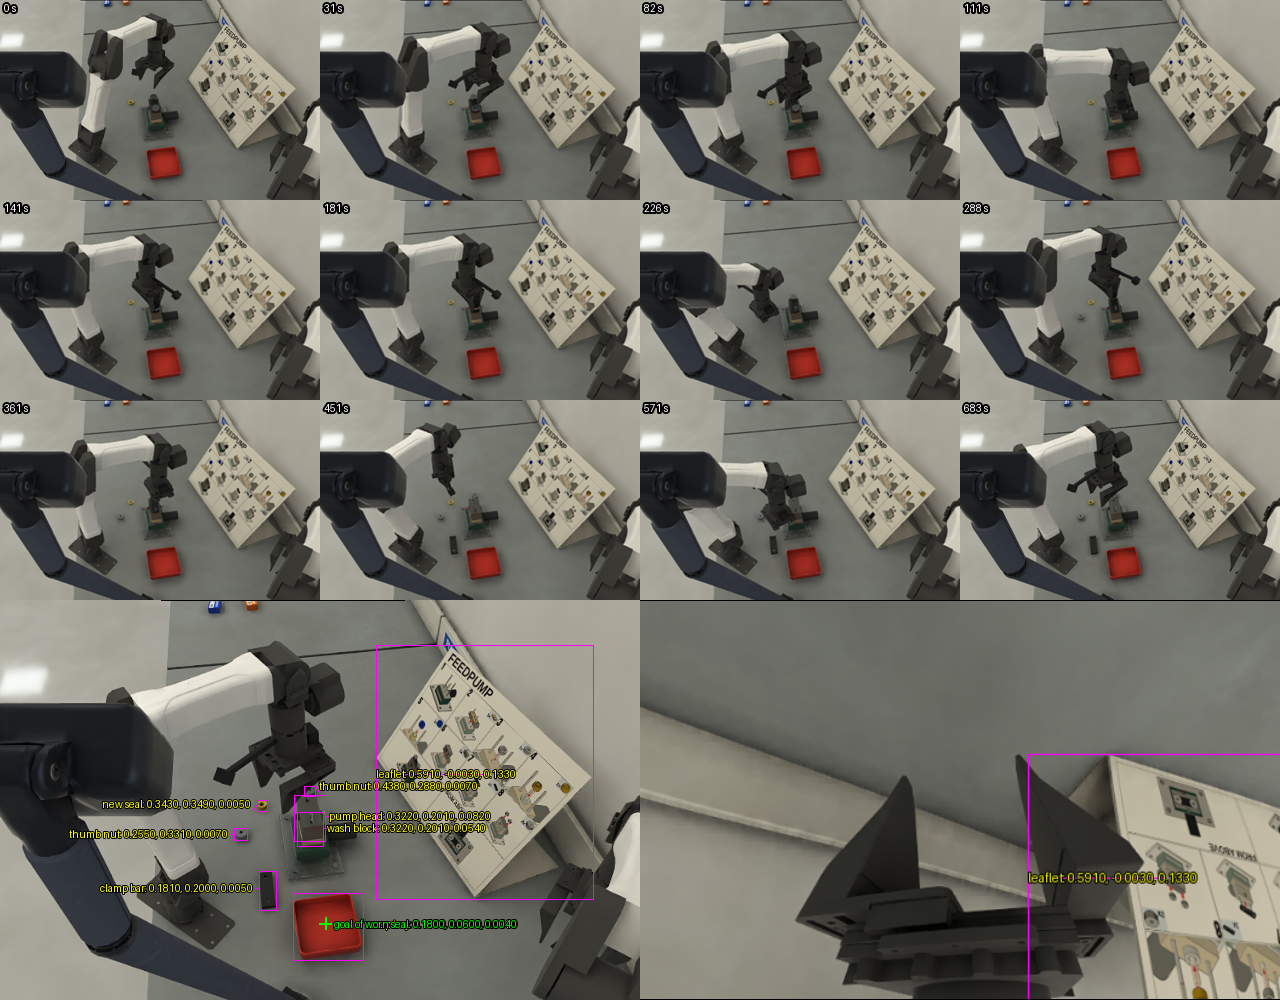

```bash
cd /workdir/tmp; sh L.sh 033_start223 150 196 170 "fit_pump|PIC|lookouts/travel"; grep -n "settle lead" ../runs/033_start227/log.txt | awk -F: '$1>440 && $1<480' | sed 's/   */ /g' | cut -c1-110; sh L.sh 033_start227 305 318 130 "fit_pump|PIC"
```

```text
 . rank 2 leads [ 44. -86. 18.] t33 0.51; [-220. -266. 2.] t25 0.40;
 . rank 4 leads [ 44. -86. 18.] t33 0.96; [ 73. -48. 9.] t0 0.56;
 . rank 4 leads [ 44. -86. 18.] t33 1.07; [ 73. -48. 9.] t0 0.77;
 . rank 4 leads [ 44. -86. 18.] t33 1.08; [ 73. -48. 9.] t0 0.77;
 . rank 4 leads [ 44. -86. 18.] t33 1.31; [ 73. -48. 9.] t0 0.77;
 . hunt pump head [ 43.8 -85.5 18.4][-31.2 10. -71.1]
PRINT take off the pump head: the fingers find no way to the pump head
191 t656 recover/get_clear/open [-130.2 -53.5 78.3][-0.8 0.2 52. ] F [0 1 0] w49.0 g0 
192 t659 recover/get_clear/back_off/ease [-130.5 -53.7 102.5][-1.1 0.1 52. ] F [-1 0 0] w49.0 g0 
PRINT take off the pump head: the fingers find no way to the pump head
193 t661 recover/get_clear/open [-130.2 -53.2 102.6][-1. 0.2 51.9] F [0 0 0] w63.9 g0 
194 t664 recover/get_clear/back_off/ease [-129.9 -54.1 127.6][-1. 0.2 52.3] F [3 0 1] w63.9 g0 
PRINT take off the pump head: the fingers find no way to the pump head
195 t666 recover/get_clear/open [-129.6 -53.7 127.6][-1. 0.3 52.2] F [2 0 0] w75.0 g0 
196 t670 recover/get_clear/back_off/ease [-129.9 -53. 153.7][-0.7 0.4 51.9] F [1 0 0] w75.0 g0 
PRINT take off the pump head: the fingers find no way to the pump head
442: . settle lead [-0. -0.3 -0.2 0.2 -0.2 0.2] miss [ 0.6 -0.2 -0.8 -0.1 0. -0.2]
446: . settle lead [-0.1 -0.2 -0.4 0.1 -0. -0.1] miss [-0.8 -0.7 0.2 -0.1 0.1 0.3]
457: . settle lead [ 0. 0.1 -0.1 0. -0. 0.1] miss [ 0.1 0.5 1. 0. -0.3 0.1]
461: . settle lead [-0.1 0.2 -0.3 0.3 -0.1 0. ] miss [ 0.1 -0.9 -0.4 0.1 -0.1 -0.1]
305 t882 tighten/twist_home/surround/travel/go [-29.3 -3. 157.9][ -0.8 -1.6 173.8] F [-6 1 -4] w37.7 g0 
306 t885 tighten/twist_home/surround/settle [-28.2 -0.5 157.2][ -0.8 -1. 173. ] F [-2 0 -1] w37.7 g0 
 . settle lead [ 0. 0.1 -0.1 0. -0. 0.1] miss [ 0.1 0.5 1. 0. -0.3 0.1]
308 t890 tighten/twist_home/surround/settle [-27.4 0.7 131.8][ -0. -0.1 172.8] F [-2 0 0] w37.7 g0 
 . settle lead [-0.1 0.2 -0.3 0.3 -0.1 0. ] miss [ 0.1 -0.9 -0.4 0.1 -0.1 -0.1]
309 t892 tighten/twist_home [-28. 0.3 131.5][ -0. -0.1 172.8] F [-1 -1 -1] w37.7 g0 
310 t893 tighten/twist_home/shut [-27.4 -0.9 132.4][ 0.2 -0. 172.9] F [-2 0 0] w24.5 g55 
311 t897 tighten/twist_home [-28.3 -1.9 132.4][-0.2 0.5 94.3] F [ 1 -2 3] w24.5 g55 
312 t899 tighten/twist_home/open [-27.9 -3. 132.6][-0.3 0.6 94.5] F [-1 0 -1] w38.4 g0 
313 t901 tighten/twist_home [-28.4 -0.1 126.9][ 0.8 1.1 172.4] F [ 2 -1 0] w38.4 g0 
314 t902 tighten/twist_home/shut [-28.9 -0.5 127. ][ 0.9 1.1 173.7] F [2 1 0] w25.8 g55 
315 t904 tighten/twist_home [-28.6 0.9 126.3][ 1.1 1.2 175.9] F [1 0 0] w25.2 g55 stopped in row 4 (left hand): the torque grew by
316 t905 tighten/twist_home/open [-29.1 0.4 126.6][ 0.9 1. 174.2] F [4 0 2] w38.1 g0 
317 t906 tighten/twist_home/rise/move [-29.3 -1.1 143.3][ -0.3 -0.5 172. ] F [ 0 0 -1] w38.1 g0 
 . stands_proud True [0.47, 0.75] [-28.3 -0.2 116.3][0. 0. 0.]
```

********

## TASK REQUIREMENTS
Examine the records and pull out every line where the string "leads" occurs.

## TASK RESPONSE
 . rank 2 leads [ 44. -86. 18.] t33 0.51; [-220. -266. 2.] t25 0.40;
 . rank 4 leads [ 44. -86. 18.] t33 0.96; [ 73. -48. 9.] t0 0.56;
 . rank 4 leads [ 44. -86. 18.] t33 1.07; [ 73. -48. 9.] t0 0.77;
 . rank 4 leads [ 44. -86. 18.] t33 1.08; [ 73. -48. 9.] t0 0.77;
 . rank 4 leads [ 44. -86. 18.] t33 1.31; [ 73. -48. 9.] t0 0.77;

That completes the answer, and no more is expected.